Es ist das musikalische Großprojekt der braunschweigischen Landeskirche zum Reformationsjubiläum: Rund 750 Menschen aus Chöre aus aller Welt präsentieren Joseph Haydns großes Oratorium. Die Macher versprechen Gänsehaut-Momente.

Braunschweig (epd). Am Probeabend beginnt die Schöpfung mit dem Schluss. «Singt dem Herren alle Stimmen», intonieren rund 750 Stimmen in der schummrig ausgeleuchteten VW-Halle in Braunschweig. Es ist das erste Mal, dass die Sängerinnen und Sänger aus knapp 30 verschiedenen Chören gemeinsam den Schlusschor aus Joseph Haydns (1732-1809) monumentalem Werk «Die Schöpfung» singen. An diesem Sonntag wollen sie das Oratorium in voller Länge und selbstverständlich auch in der richtigen Reihenfolge einem großen Publikum präsentieren, sagt der braunschweigische Landeskirchenmusikdirektor Claus-Eduard Hecker: «Heute geht es erst einmal darum, dass alle Stimmen zueinanderfinden.»

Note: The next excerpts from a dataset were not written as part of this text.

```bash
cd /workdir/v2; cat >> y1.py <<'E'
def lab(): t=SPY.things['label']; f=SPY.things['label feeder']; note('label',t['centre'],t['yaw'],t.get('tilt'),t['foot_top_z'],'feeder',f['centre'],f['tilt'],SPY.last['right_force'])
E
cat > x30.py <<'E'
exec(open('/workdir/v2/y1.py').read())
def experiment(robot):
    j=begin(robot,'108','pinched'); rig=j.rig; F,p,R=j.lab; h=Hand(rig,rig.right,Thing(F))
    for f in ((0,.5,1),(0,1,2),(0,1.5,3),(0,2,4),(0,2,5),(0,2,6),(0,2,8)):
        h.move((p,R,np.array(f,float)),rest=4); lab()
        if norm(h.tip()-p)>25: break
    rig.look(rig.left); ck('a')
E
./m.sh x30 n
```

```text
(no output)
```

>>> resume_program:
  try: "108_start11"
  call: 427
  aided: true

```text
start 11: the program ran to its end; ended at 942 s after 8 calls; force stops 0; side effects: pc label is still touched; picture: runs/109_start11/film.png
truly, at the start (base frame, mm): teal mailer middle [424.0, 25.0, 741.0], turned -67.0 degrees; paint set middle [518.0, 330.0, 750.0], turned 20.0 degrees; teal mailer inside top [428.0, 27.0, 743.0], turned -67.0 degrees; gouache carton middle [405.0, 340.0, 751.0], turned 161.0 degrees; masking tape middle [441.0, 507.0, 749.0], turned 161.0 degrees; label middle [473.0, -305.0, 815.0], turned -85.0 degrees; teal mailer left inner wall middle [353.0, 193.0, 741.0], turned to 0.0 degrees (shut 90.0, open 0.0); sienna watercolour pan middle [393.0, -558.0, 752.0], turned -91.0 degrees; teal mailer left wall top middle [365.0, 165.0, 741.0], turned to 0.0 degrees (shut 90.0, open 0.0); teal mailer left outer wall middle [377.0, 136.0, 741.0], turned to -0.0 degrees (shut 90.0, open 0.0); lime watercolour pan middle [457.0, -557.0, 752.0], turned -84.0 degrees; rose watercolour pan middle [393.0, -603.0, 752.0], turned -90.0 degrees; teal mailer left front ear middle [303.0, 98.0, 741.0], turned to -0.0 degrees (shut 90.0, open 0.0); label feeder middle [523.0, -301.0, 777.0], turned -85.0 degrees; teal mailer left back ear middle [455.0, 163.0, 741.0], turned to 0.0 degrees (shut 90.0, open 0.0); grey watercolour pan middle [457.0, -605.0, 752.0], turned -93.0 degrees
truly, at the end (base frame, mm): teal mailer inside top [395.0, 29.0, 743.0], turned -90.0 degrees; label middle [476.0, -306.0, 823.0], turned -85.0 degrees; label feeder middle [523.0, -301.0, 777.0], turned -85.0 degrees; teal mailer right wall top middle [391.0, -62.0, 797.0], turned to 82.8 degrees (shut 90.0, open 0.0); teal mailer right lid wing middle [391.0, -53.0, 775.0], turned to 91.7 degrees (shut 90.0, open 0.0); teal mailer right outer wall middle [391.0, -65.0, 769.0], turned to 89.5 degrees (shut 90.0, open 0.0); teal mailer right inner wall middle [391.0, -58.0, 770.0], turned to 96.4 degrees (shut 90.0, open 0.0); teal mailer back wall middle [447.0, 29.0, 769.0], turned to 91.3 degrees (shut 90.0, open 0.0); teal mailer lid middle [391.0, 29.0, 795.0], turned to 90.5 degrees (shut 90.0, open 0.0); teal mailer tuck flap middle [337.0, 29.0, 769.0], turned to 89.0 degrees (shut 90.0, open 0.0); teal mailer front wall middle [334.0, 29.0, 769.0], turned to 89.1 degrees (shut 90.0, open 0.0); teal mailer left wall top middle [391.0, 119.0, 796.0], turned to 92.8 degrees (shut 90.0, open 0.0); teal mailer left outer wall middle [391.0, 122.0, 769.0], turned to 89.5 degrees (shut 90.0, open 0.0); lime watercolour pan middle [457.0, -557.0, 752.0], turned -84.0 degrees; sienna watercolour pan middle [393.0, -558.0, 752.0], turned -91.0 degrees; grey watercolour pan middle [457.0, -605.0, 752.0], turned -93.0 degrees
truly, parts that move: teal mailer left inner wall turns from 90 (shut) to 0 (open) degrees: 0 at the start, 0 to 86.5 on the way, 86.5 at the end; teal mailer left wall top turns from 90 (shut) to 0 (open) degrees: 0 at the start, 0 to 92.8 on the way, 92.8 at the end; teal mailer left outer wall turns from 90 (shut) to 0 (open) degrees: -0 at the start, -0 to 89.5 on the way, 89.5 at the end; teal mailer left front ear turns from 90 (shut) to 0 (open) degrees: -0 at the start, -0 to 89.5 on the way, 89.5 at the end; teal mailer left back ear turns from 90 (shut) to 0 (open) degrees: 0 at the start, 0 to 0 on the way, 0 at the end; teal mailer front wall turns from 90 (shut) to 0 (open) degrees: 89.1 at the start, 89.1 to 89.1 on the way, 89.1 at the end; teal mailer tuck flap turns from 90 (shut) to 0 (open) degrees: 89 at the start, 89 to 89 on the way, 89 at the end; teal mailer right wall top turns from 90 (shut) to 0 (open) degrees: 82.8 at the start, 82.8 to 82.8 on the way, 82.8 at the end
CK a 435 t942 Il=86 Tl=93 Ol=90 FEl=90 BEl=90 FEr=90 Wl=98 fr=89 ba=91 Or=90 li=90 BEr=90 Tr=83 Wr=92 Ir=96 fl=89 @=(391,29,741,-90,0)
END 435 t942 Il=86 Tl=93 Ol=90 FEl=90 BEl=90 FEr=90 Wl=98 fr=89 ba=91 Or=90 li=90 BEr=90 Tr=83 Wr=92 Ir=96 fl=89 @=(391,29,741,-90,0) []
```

Was er damit meint, verdeutlicht ein Blick auf die Zusammensetzung der Musiker. Zum einen gebe es professionelle Begleitung durch Mitglieder des Braunschweigischen Staatsorchesters und Solisten. Daneben wagen sich rund 650 Sängerinnen und Sängern aus allen Teilen der braunschweigischen Landeskirche und rund 100 Teilnehmer aus den Partnerkirchen in England, Indien, Japan, Namibia und Tschechien an die Schöpfung. Weder erwarte noch fordere er, dass alle die schwierigsten Passagen mitsängen, betont Hecker. Teile der Schöpfung seien aber relativ einfach einzustudieren. Bei diesen Passagen werde jeder mit vollem Einsatz dabei sein, verspricht er. «Außerdem haben wir viele Stimmen mit einem sehr hohen Niveau, die eine Stütze für den Rest sein können.»

Eine davon ist Yoko Nagashima aus Tokio. «Wir singen ständig auf Deutsch», sagt die Alt-Solistin, die selbst auch Gesangsunterricht gibt und einen Chor leitet. Vor allem Bach-Kantaten seien in Japan extrem beliebt. Aus Haydns Schöpfung habe sie bereits in der Vergangenheit einzelne Teile gesungen, sagt sie und stimmt zum Beweis «Die Himmel erzählen die Ehre Gottes» an. Das gesamte Werk sei aber auch für sie eine ganz neue Erfahrung. «Darin gibt es keine Alt-Soli, deswegen habe ich mich bislang noch nie mit dem gesamten Stoff auseinandergesetzt.»

Andere Chöre hätten für das zentrale Musikprojekt der braunschweigischen Landeskirche anlässlich des 500. Reformationsjubiläums komplett neu angelernt werden müssen, sagt Hecker. «In Namibia mussten wir Haydn erst mal erklären.» Die Kirchenmusik in dem Land befasse sich in der Regel nicht mit Oratorien aus dem fernen Deutschland. Doch auch dort hätten Chorleiter extrem professionell seit Januar mit einem lokalen Projektchor auf den Auftritt in Braunschweig hingearbeitet.

Für den braunschweigischen Landesbischof Christoph Meyns zeigt sich gerade an diesem Engagement bereits vor der Aufführung der Erfolg des internationalen Projektes. «Die Reformation ist eben auch eine Singbewegung gewesen und hat damit die Menschen zusammengebracht. Das wollten wir erreichen.» Er wolle sich am Sonntag in die Sängerinnen und Sänger einreihen, verrät der Bischof. Und obwohl er weniger Zeit zum Proben gehabt habe, wolle er gerne versuchen, weite Teile des Werkes mitzusingen.

Das Oratorium thematisiert in drei Teilen die Erschaffung der Welt, wie sie in der Bibel erzählt wird. «Die Schöpfung» wurde erstmals am 29. und 30. April 1798 unter der Leitung Haydns in Wien aufgeführt. Seitdem habe das Werk einen «Siegeszug durch die Welt» angetreten, sagt Hecker. Für den Abend der Aufführung verspricht er echte Konzert-Atmosphäre mit Gänsehaut-Momenten von Anfang an: «Zunächst singt nur ein kleiner Chor, dann stimmt die ganze Menge ein. Der Effekt ist unglaublich imponierend – darauf kommt es uns an.»